Almanya’da bazı siyasetçiler Türkiye düşmanlığı üzerinden kendi iç politikalarındaki yükselen ırkçılığa karşı kendilerini korumak için bir şeyler söylüyorlar ama ortada da bir realite var. Bu yıl içinde 863 bin Alman turist Türkiye’ye gelmiş, gelmeye devam ediyor. Çünkü turizmin siyasetin dışında bir dili var, bir gerçekliği var. Dolayısıyla, biz yeni dönemde hem Almanları, İngilizleri, Avrupalıları, Rusları tekrar buraya kazanmanın çalışması içindeyiz hem de aynı zamanda, mesela Çinliler gibi, Hindistanlılar gibi Uzakdoğu ve Asya’daki çok büyük pazarların Türkiye’ye yönelmesi için atak yapacağız.
‘Eserlerin peşinde hafiye gibiyiz’
– Kaçırılan birçok tarihi eserimiz var. Bunlarla ilgili neler yapılacak?

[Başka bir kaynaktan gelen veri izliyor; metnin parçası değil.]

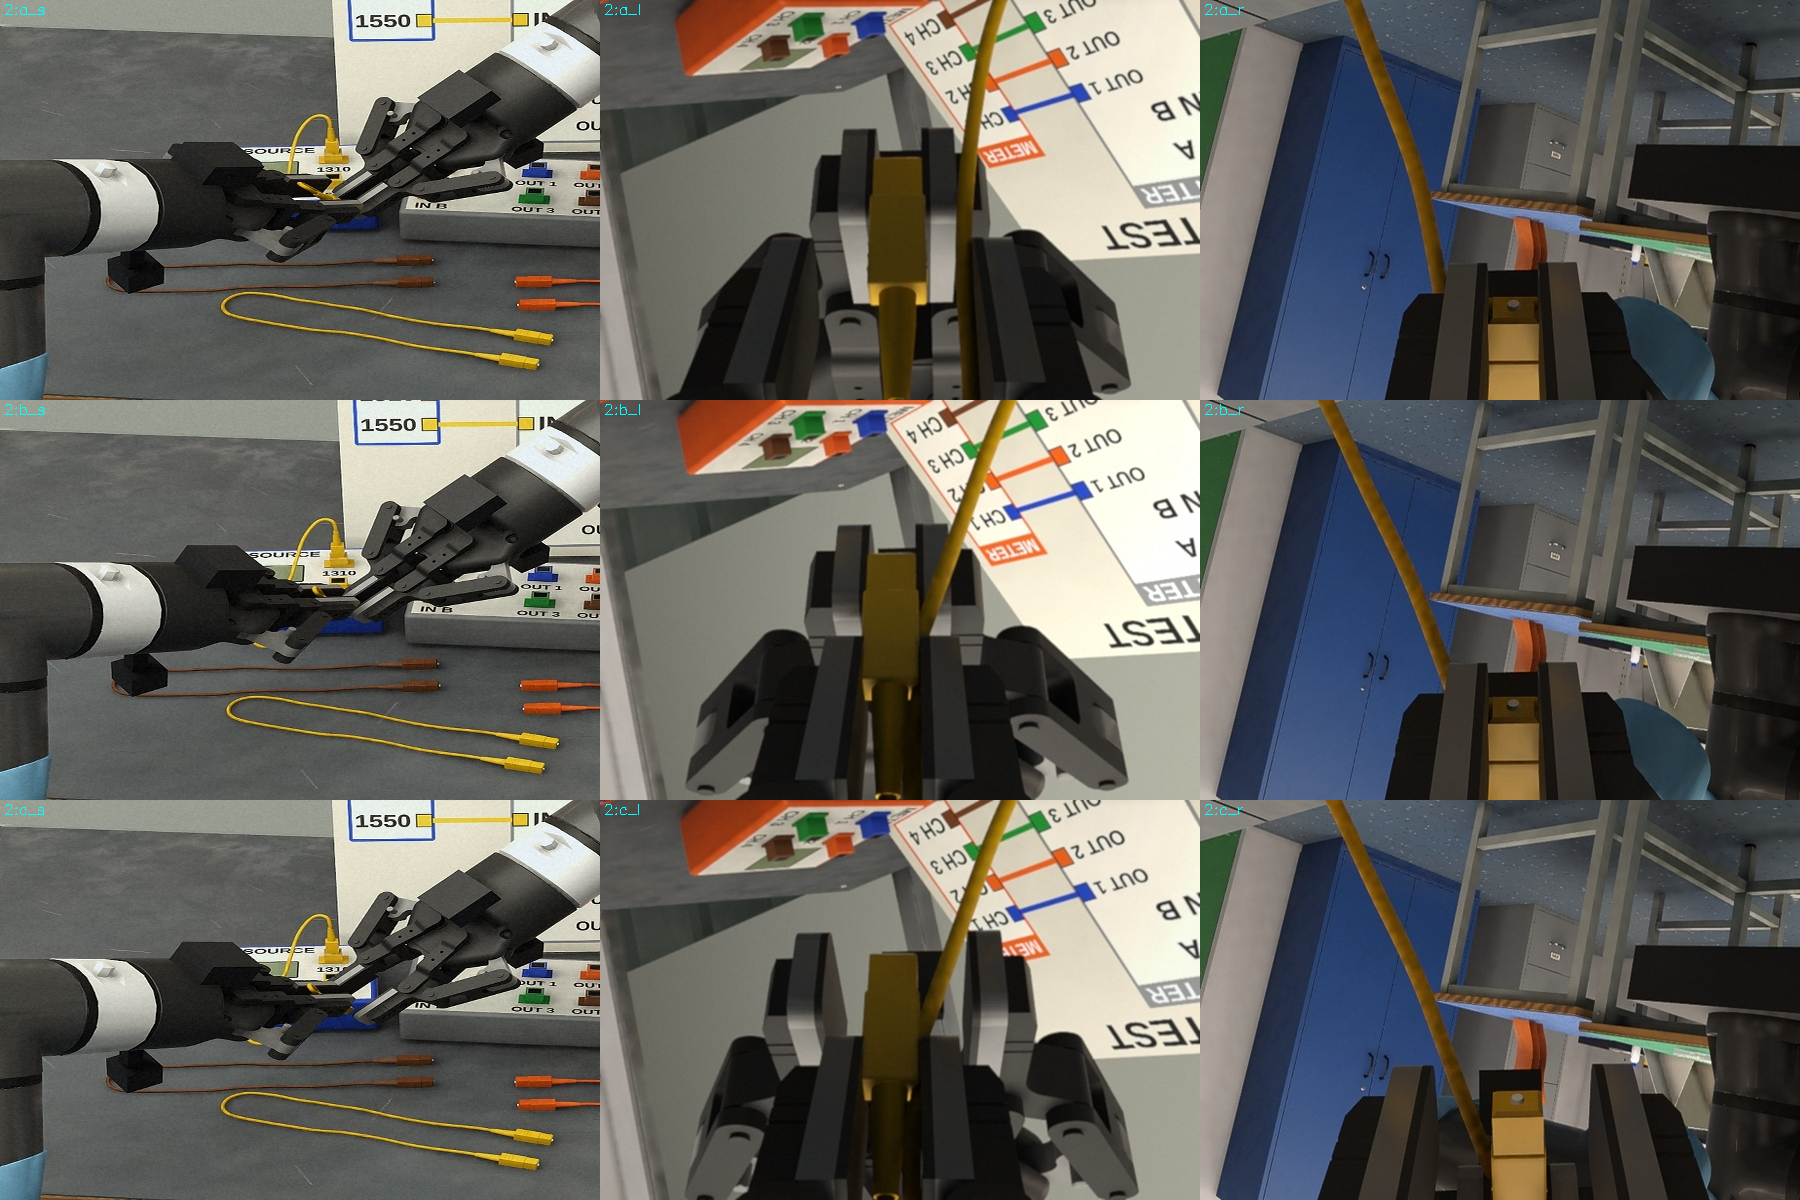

Türkiye’nin çok sayıda yurt dışına kaçırılmış eseri var. Yıllardır Türkiye’nin kültür alanındaki en önemli mücadelelerinden birisi budur. Tabiri caizse bir hafiye gibi eserlerinin peşinden koşarak Türkiye bunları takip ediyor ve uluslararası alandaki hukuki bütün mekanizmaları da çalıştırarak bunları kazanmaya gayret ediyor. En son bildiğim kadarıyla Topkapı Sarayı’ndaki destimal töreni sırasında, en son İngiltere’deki bir müzayededen satın alınarak getirilen buradan kaçırılmış bir eser Topkapı Sarayı’na kazandırıldı.